Chitty and Burton both emphasize that this Sotadic Zone is ultimately bound by climate and geography, not race. Yet Chitty downplays the racialism in Burton’s thought, insisting that while Burton has been “criticized by some scholars for having a ‘racial’ understanding of homosexuality,” such criticsms do not bear scrutiny. To begin with, the climatic dissimilarities between Pakistan and Patagonia ought to be obvious enough to throw the whole idea of a “Sotadic Zone” into the trash. Beyond this, how could we plausibly downplay Burton’s racecraft when he writes in his Terminal Essay that Turks are supposedly “a race of born pederasts?” Or when Burton asserts that homosexuality was imported into Egypt by Persians, into Africa by Romans, or gender-bending and androgyny into the Levant by Egyptians? Uncritically attempting to rehabilitate Burton leads Chitty to ignore the essential role of race and empire in developing conceptions and practices in regards to Western homosexuality.
Both feminist scholarship and an exploration of the relationships between race, empire, and sexuality are unfortunately missing from Chitty’s work. Inventing the homosexual as a new type of person cursed with a malformed essence ran parallel to the discourses of race-making. Sodomy, cross-dressing, hermaphroditism, and all manner of things that we would generally label as “queer” were noted in travelogues and ethnograhies of Europeans for centuries. Such phenomena were often used to help justify the subjugation and dispossession of people of color around the world. Age-old mythologies of hypersexual black men and women, asexual and docile East Asian men, and repressed Arab men are intimately bound up with the dynamics of class, property, and the global color line. If race is an ideological construction that justifies socioeconomic relations across countries and borders, then sexuality is part and parcel of such a process. Race is sexualized, and sexuality is racialized.

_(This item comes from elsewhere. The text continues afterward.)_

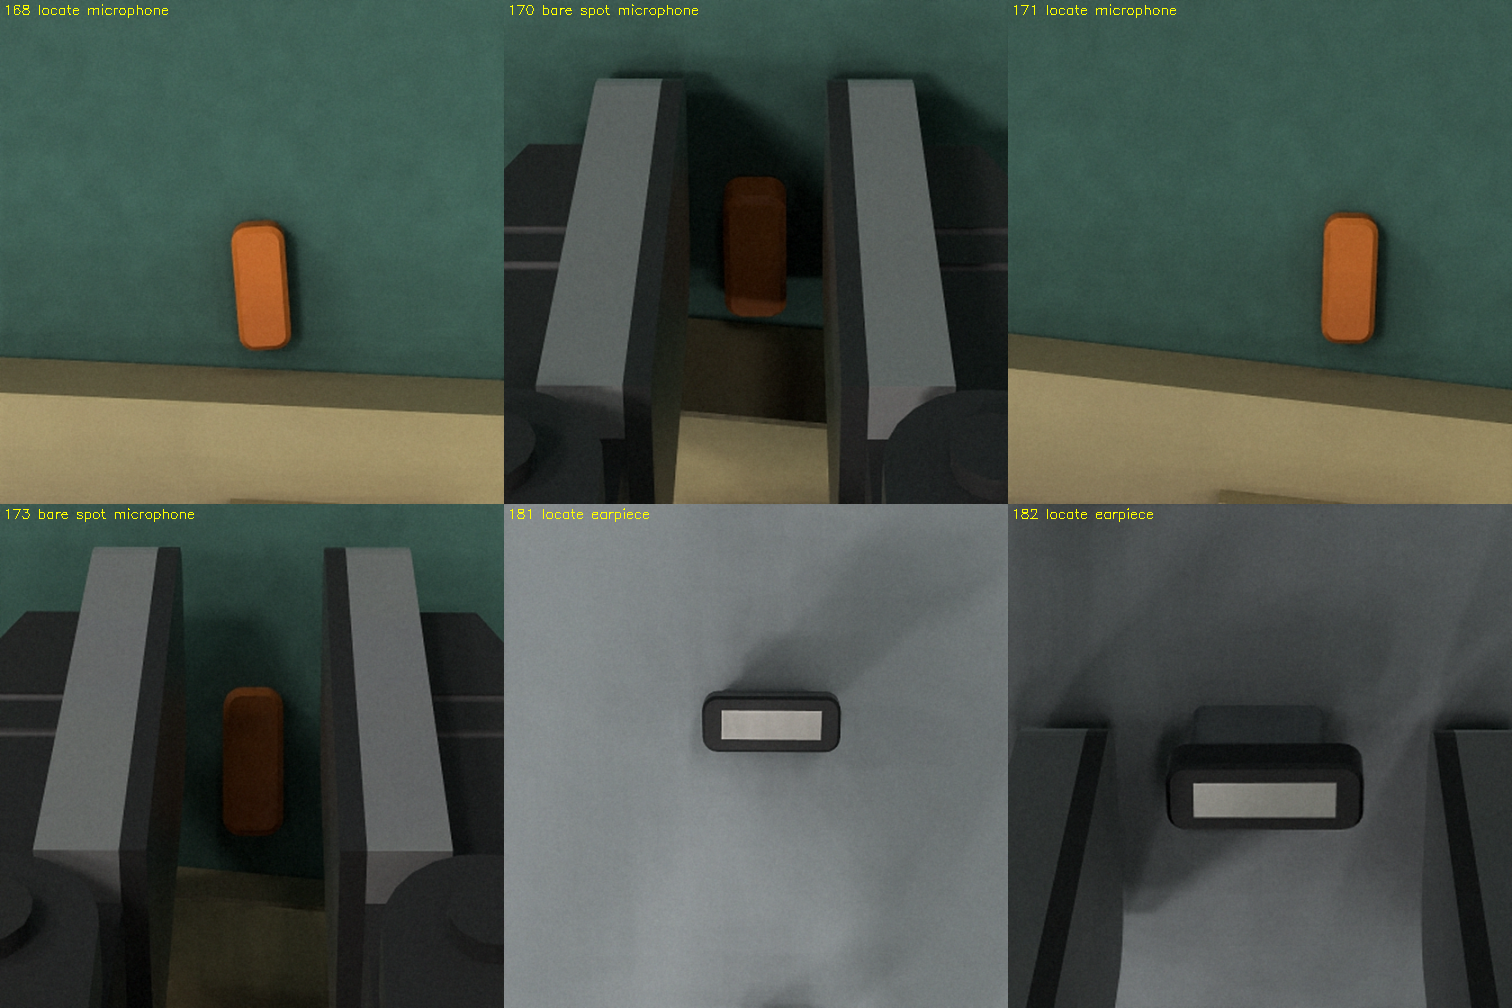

Christopher Chitty’s Sexual Hegemony is an incomplete masterpiece tragically pre-empted by his suicide in 2015. We can only imagine what its author would have revised in light of the scholarship dealing with queer Marxism, socialist feminism, as well as race and sexuality that has been published in recent years. Kevin Floyd’s Reification of Desire, Holly Lewis’s The Politics of Everybody, Peter Drucker’s Warped, Rudi Bleys’s The Geography of Perversion, and Roderick Ferguson’s work on queer of color critique come to mind as studies that could have expanded the already far-reaching scope of Chitty’s output. But that task is left to us, who are indebted to the devoted labors of Max Fox and friends for keeping Chitty’s mind and work alive. A collaboration reverently fashioned across life and death, Sexual Hegemony is a must-read for all queer socialists, friends and lovers alike.